There are rising concerns that the Federal High Court in Abuja may have violated the Nigeria Data Protection Regulation by ordering the National Identity Management Commission, the Nigeria Immigration Service, and some banks to release the biodata of David Ukpo to the detained former Senate President, Ike Ekweremadu, and his wife, Beatrice.
Ekweremadu and his wife were arrested in the United Kingdom on June 24, on the charges of conspiracy to fly a minor to the UK, with the intentions of harvesting the minors organ to salvage the health situation of their daughter Sonia.
They were also denied bail by the Uxbridge magistrate court.
Following the incident of alleged organ harvesting in the United Kingdom, Mr. Ukpo’s passport surfaced online, promoting the Federal Government to order an investigation into the breach of his data and privacy.
While the data breach had yet to be resolved, Justice Inyang Ekwo in a ruling on Friday granted the prayers of the counsel to the Ekweremadus, Adegboyega Awomolo (SAN), for Ukpo’s biodata to be released to the couple to aid their defence in the trial in the UK. “I make an order granting the prayers,” the judge ruled.
Meanwhile, a source at the NIMC expressed concern over the extent to which the ruling breached the provisions of the Nigeria Data Protection Regulation 2019, put in place in accordance with the Act establishing the National Information Technology Development Agency.The source lamented that it was wrong for the data of a subject to be released to another individual, adding that the judgement was hasty and that the commission still had a window to file its processes when the court gave its judgement.

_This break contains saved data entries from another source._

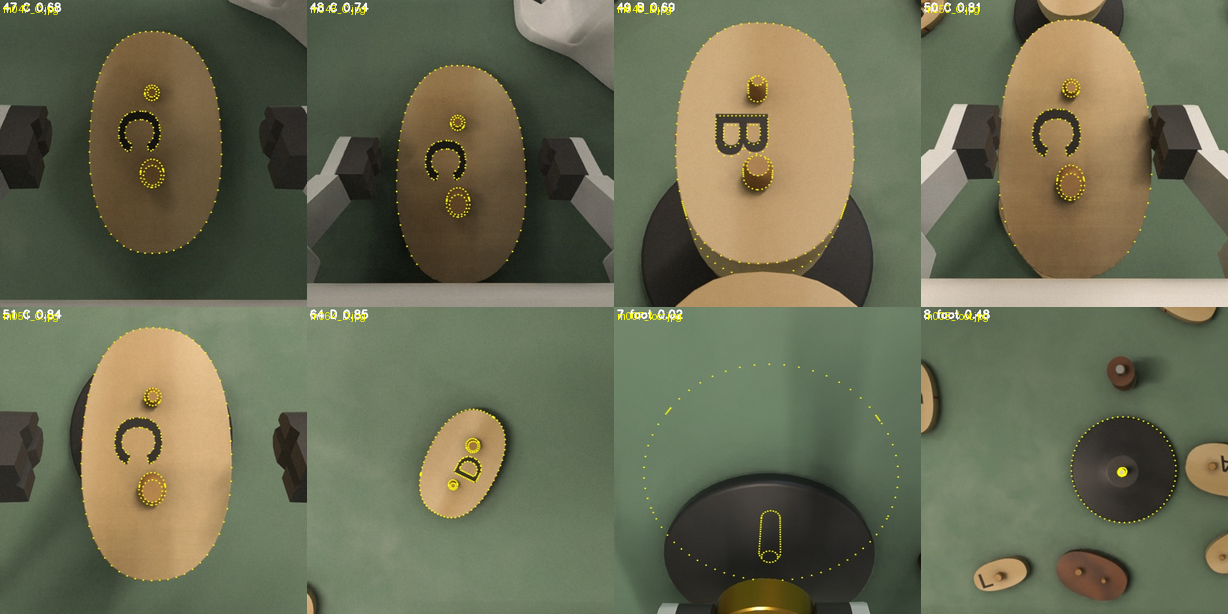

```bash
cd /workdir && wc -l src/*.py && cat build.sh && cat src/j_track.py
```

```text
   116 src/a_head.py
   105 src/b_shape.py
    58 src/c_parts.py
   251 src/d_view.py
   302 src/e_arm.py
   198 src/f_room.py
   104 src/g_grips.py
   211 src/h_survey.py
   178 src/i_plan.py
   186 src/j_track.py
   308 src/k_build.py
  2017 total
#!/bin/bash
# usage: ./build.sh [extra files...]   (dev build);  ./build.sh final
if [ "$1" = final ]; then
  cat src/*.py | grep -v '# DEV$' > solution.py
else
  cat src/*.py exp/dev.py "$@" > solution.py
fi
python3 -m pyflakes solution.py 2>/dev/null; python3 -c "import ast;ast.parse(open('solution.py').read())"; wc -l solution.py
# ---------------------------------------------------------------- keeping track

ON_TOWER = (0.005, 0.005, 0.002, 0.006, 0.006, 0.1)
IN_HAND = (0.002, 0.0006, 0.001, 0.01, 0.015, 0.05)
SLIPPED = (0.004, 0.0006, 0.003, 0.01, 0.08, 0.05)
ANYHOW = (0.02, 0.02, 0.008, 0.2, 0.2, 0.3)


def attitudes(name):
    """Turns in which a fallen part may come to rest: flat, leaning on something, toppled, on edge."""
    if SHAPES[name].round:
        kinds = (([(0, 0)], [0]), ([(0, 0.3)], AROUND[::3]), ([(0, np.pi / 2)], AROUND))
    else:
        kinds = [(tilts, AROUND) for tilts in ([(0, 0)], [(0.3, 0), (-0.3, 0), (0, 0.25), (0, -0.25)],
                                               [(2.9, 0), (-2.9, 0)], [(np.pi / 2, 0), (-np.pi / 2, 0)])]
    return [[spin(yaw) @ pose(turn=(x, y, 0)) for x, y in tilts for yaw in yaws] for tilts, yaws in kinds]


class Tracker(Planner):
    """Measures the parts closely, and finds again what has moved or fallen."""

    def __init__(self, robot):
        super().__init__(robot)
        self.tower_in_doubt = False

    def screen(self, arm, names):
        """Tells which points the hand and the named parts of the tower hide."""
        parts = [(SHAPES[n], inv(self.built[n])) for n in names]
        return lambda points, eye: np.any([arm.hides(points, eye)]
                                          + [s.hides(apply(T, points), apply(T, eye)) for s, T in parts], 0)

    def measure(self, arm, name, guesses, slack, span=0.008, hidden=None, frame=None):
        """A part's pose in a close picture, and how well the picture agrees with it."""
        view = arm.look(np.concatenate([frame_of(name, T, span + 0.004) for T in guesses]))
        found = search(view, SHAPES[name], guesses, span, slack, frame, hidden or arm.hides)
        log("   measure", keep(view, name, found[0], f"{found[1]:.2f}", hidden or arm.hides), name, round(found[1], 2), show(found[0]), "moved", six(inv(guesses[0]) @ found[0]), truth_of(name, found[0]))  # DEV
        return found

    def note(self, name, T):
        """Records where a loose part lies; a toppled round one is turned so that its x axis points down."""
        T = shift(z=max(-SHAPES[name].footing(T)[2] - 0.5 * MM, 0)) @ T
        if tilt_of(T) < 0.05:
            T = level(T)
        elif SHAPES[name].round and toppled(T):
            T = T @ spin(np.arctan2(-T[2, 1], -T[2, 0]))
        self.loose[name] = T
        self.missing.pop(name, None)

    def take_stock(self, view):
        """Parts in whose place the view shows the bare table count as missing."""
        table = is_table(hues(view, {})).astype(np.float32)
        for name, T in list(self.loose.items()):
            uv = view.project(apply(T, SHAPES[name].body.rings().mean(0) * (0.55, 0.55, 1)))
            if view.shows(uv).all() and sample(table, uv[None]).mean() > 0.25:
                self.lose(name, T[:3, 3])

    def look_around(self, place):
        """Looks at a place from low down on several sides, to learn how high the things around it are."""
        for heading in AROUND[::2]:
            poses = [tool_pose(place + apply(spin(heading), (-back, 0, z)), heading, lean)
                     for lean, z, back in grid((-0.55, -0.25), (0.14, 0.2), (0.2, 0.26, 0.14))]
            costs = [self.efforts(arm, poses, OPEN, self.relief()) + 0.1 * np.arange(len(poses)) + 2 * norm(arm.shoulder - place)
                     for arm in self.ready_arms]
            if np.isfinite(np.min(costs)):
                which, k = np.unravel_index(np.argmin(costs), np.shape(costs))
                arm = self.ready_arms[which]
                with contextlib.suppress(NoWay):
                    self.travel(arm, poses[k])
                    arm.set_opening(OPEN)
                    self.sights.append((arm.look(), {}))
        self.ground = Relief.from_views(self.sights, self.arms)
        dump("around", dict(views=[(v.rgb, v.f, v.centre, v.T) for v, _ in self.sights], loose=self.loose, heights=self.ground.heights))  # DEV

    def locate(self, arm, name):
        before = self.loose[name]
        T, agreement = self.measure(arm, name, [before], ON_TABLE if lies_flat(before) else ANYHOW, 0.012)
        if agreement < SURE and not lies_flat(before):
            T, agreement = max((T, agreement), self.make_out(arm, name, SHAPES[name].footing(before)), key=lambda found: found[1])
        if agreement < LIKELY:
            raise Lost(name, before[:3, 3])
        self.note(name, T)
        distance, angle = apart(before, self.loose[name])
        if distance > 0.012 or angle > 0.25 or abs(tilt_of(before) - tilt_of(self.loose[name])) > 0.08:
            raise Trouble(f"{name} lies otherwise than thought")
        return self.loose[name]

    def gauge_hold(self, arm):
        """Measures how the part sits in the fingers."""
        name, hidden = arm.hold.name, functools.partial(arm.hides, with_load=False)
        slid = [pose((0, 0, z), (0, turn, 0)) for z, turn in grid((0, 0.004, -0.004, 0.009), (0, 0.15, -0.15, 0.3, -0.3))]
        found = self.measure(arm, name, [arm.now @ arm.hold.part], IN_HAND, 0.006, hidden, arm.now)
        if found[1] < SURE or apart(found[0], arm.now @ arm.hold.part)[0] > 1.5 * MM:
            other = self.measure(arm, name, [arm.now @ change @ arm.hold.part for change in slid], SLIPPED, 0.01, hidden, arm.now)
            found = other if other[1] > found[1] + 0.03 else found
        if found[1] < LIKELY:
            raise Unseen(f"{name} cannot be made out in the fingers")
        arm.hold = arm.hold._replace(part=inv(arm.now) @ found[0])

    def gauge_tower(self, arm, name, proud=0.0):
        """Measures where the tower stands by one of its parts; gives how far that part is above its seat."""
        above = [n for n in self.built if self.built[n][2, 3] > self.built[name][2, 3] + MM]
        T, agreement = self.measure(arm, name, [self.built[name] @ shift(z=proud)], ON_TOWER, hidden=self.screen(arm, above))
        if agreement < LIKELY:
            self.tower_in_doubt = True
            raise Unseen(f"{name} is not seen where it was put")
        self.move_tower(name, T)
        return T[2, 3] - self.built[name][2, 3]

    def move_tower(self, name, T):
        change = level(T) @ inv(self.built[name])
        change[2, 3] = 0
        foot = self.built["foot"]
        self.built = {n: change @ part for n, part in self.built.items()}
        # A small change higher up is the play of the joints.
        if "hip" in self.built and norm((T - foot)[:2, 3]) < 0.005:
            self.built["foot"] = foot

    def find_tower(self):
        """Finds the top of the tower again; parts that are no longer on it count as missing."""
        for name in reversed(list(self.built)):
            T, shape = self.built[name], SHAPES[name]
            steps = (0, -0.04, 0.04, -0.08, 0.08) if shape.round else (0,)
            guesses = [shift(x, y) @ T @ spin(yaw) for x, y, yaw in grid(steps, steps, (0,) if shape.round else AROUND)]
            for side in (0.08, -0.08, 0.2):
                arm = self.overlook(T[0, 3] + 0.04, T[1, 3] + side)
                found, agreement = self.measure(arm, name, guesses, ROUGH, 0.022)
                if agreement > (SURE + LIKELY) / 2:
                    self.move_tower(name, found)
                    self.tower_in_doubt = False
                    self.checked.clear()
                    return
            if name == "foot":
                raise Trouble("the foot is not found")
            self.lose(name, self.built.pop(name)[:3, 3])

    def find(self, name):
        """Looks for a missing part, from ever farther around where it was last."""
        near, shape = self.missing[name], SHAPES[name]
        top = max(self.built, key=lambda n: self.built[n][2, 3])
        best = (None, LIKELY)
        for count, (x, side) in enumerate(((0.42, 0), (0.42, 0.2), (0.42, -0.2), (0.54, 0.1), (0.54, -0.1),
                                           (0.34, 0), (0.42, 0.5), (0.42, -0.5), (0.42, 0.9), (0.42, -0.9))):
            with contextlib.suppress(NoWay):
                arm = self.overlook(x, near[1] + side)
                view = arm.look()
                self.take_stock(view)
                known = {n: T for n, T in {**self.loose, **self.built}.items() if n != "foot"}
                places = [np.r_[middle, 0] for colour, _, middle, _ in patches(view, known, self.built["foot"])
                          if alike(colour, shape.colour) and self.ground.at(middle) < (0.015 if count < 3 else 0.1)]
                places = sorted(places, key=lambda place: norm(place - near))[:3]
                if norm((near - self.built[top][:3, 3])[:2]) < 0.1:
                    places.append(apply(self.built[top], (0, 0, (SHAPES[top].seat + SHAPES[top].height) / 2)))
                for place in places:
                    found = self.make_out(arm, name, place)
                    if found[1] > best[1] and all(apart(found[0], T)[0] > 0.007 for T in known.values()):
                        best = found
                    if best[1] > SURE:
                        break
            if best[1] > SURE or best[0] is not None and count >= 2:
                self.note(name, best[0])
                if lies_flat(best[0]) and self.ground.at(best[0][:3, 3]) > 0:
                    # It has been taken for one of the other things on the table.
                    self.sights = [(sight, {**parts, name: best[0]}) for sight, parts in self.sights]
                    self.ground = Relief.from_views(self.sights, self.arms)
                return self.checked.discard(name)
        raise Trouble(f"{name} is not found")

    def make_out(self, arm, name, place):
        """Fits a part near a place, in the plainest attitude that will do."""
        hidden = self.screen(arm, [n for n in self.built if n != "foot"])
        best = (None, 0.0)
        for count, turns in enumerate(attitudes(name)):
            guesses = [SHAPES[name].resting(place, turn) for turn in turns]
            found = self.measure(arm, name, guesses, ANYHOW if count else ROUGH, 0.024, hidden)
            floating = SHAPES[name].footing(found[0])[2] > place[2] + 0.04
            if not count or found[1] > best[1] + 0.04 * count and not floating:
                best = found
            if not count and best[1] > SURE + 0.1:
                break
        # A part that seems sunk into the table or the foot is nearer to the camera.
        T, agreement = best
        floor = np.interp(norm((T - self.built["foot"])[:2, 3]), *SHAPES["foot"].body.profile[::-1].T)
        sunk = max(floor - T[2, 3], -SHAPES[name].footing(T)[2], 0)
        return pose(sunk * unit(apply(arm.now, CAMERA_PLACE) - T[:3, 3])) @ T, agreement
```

The NITDA Act 2007 had mandated the agency to “inter alia develop regulations for electronic governance and monitor the use of electronic data interchange”.
Section 2.3 of the regulation, which speaks to ‘Procuring Consent’ stated, among other provisions, that no data shall be obtained without the subject’s knowledge and that the subject must give consent without coercion.
Section 2.3 reads, “(1) No data shall be obtained except the specific purpose of collection is made known to the Data Subject; (2) Data Controller is under obligation to ensure that consent of a Data Subject has been obtained without fraud, coercion or undue influence; accordingly: (a) where processing is based on consent, the Controller shall be able to demonstrate that the Data Subject has consented to processing of his or her Personal Data and the legal capacity to give consent; (e) where data may be transferred to a third party for any reason whatsoever.”
The NIMC source noted that the commission was saddened by the ruling because there was no evidence of consent from the data subject; the request was in the private capacity of the Ekweremadus and that no provision in the NIMC Act, Regulations & NDPR permits such transmission of personal information.
The source hinted that the commission was only served with the court processes on June 27 and 30, 2022 and that the application before the court was to seek the order of mandamus to compel NIMC to disclose the NIN data of a citizen without the consent of the citizen, which was in contravention of the NDPR.
The source added, “The applicants are not law enforcement agencies and cannot, therefore, assert to the court that the information will be used to prevent crime. Therefore, they do not have the capacity to act for law enforcement agencies. The proper process is to apply to relevant law enforcement agencies and to join HAGF (Honourable Attorney General of the Federation) in the process.”